С любопытством и страдальческим нытьем сердца следили за толпами, окружавшими пожары: то ярко освещенные красноватым светом огня, то в виде черных силуэтов, отчетливо виднелись курды с их нечеловеческими забавами, среди хохота и дикого крика, которым подбодряли они друг друга, то взмахивался ятаган, покончивший стенание какой-нибудь жертвы, то взлетал кверху ребенок, чтобы исчезнуть в пламени.

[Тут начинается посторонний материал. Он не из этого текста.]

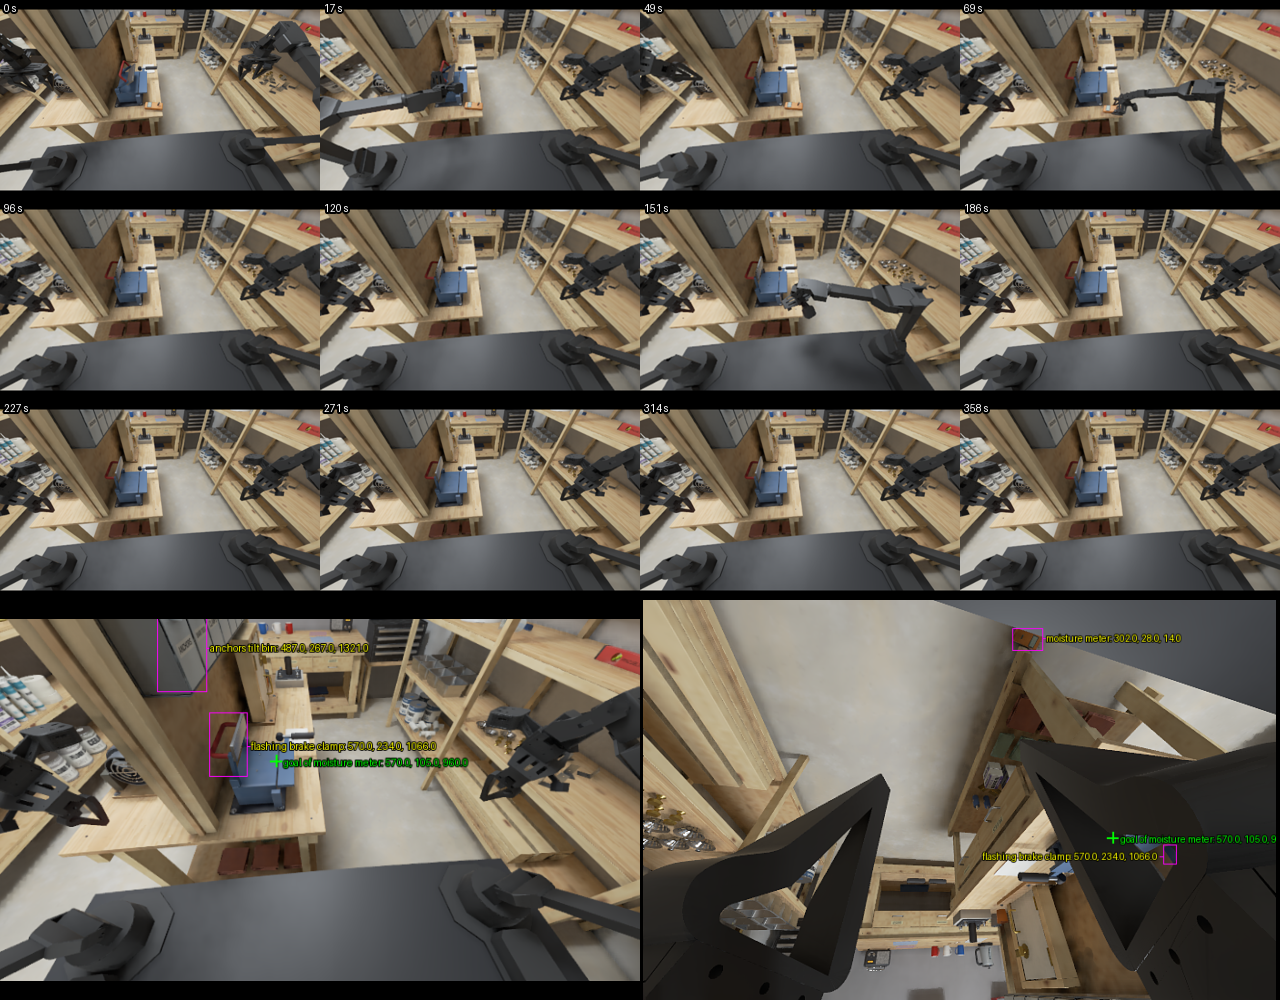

Солдаты и офицеры, посылая им проклятия и ругань, не могли удерживаться и от активного участия. По временам раздававшиеся команды «Рота, пли!», вместе с громом залпа, точно облегчали их участь и срывали с сердец невольных зрителей ту невыразимую тяжесть, какую испытывает лишенный возможности спасти погибающего. Подобные повременные залпы, сваливавшие часть мучителей около истерзанных ими жертв, заставляли курдов оставлять опасные места и расходиться.

Вот такие-то сцены с сатанинскими потехами, среди адского концерта из выстрелов, треска, воплей, криков и хохота, раздававшегося под черным, непроглядным сводом ночи и при зареве пожаров, представляли истинную картину ада, которая исчезла только с появлением зари».

Но угрозы турок и глумление курдов над мирными жителями лишь воодушевили баязетцев. Теперь они и слышать не хотели о капитуляции. С разрешения полковника Исмаил-хапа, ослабевшие от жажды и голода 128 лихих охотников под командованием 4-х бравых офицеров нашли в себе силы и мужество сделать героическую вылазку за пределы крепости. Перепрыгивая через груды разложившихся трупов, преодолевая полосу удушающей вони, охотники вступили в смертельную схватку с турками. Отрядный фельдшер, увидев, как упал раненный в ногу юнкер, бросился к нему и пытался наскоро его перевязать, но был туг же изрублен турками. В схватке против свежих и откормленных турок истощенные осажденные на каждом шагу вершили беспримерный героизм.